- The Washington Times - Tuesday, December 19, 2006

Loving ‘Borat’

“For better or worse, today, thanks to ‘Borat,’ Kazakhstan is on the map. There’s lots of buzz about the movie, and Kazakh officials are eagerly anticipating a boon to the tourist industry akin to what happened in New Zealand after the release of the ‘Lord of the Rings’ trilogy.

“A Kazakh journalist echoed the now-official government line that ‘Borat’ has been a boon for his country. ‘Any press is good press,’ he said. … He dismissed criticisms by some that the film promoted a negative image of Kazakhstan. ‘Jews, Kazakhs and Russians always tell jokes about each other,’ he said. ‘ “Borat” is a continuation of this tradition.’ ”

— David Schenker writing on “In the Land of Borat,” Monday in National Review Online at www.nationalreview.com

Generic greetings

“[T]he secular and commercial character of Christmas was solidly established … by the 1920s. … Confronted with traditionalists’ fears that the Santa Claus obsession — and holiday shopping in general — were violating the Christmas spirit, department-store mogul John Wannamaker maintained that ‘Young people very early grow to understand that it is a mere pleasantry and tradition. I do not believe that it detracts from the story of the coming of Christ.’ Most Americans had made peace with Christmas’ new commercial spirit.

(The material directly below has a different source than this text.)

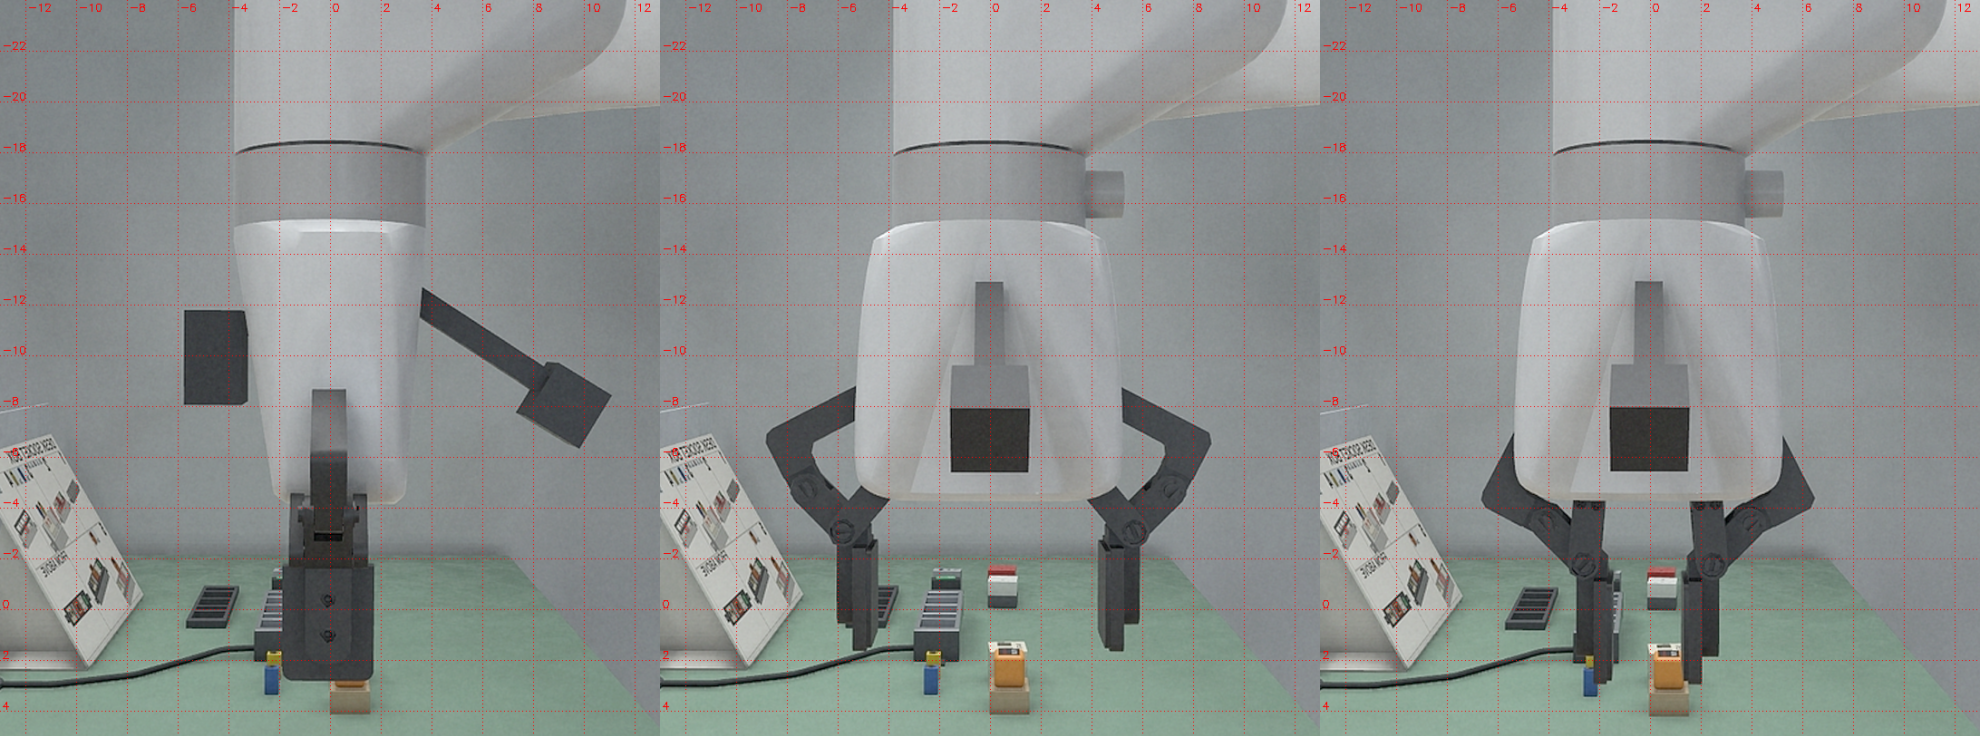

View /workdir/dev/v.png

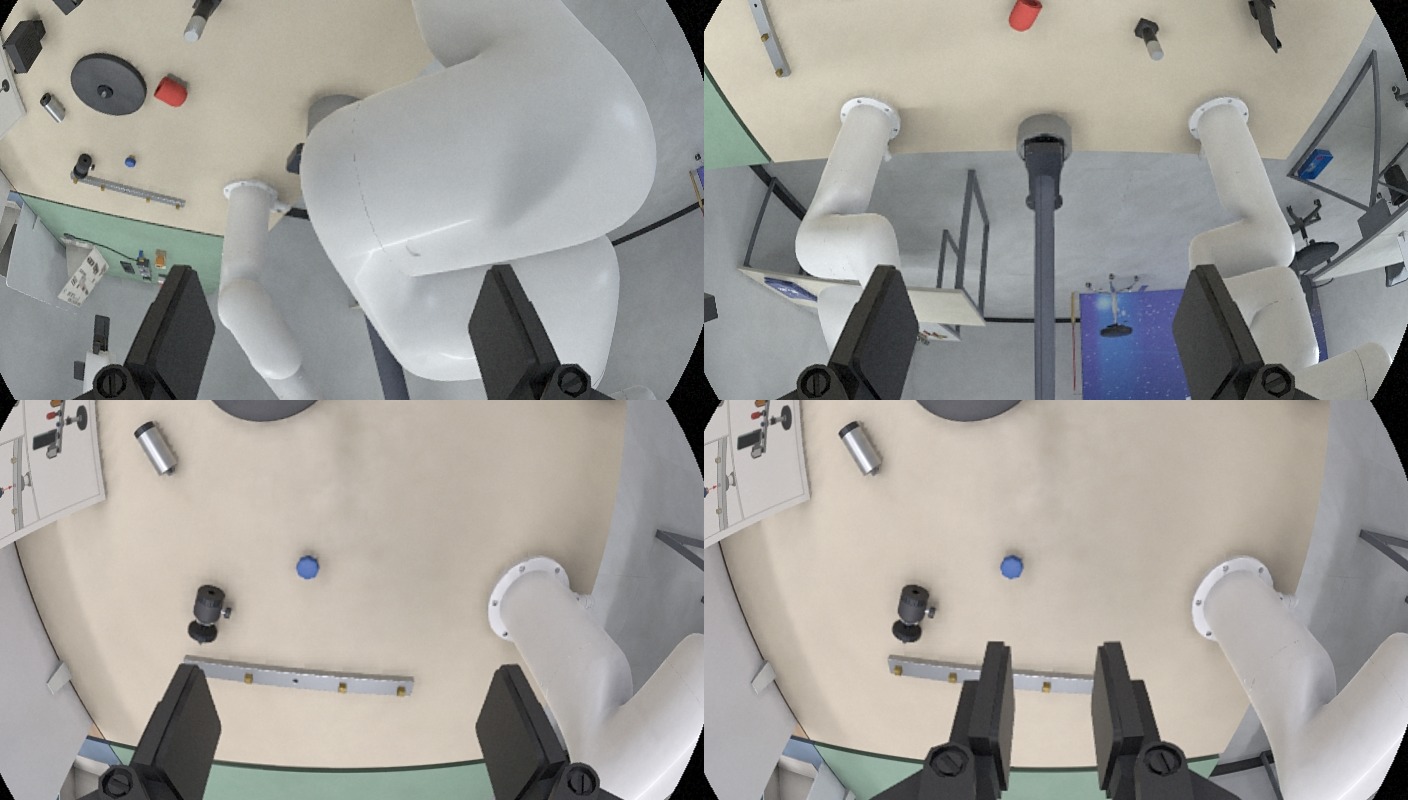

“The gripes against inclusive seasonal displays and yuletide capitalism found new expression in the sudden outrage over the president’s generic holiday cards. Last year, many conservatives were furious that George W. Bush omitted the word Christmas from his wintertime mailings. …

” ‘Season’s Greetings’ was used on White House holiday correspondence by no less than Dwight D. Eisenhower in the 1950s. Likewise, Presidents Kennedy, Johnson, Carter, Reagan and Clinton all took care, as well, not to alienate non-Christian recipients of holiday mail.”

— David Greenberg, writing on “A Very Ecumenical Christmas,” Friday in Slate at www.slate.com

‘Artistic naif’

“When he first burst on the national scene as the creator of Mickey Mouse in the late 1920s, [Walt Disney] was widely regarded as an artistic naif — young (he was only 26 at Mickey’s inception), uneducated (he had only a year of high school), informal, plain-spoken and unpretentious.

“Though Mickey made his claim on the public’s heart as a winning rascal who seemed blithe to the anxieties of the Depression, intellectuals embraced him too, much as they had embraced Charlie Chaplin a decade earlier. Thornton Wilder went so far as to call Chaplin and Disney the only true geniuses the movies had produced. …

“It was Disney’s naivete the intellectuals loved, his lack of affectation. Disney, they thought, was too plebeian to have ever regarded himself as an artist, which is what made him one in their eyes.

“The problem with this interpretation was that the intellectuals were wrong. Disney wasn’t completely without affectation or pretense, and he certainly hoped that what he was making was art. By the time he released ‘Fantasia’ late in 1940, combining the music of Tchaikovsky, Stravinsky, Beethoven and others with animation — and some of it abstract animation at that — the cat was out of the bag.

“The reviews were generally positive, but there was now for the first time some griping about Disney among the intelligentsia, not least from Igor Stravinsky, who would later insist that Disney had butchered his ‘Rite of Spring’ because, he said, Disney’s sensibility was too coarse to appreciate the finer things.’ ”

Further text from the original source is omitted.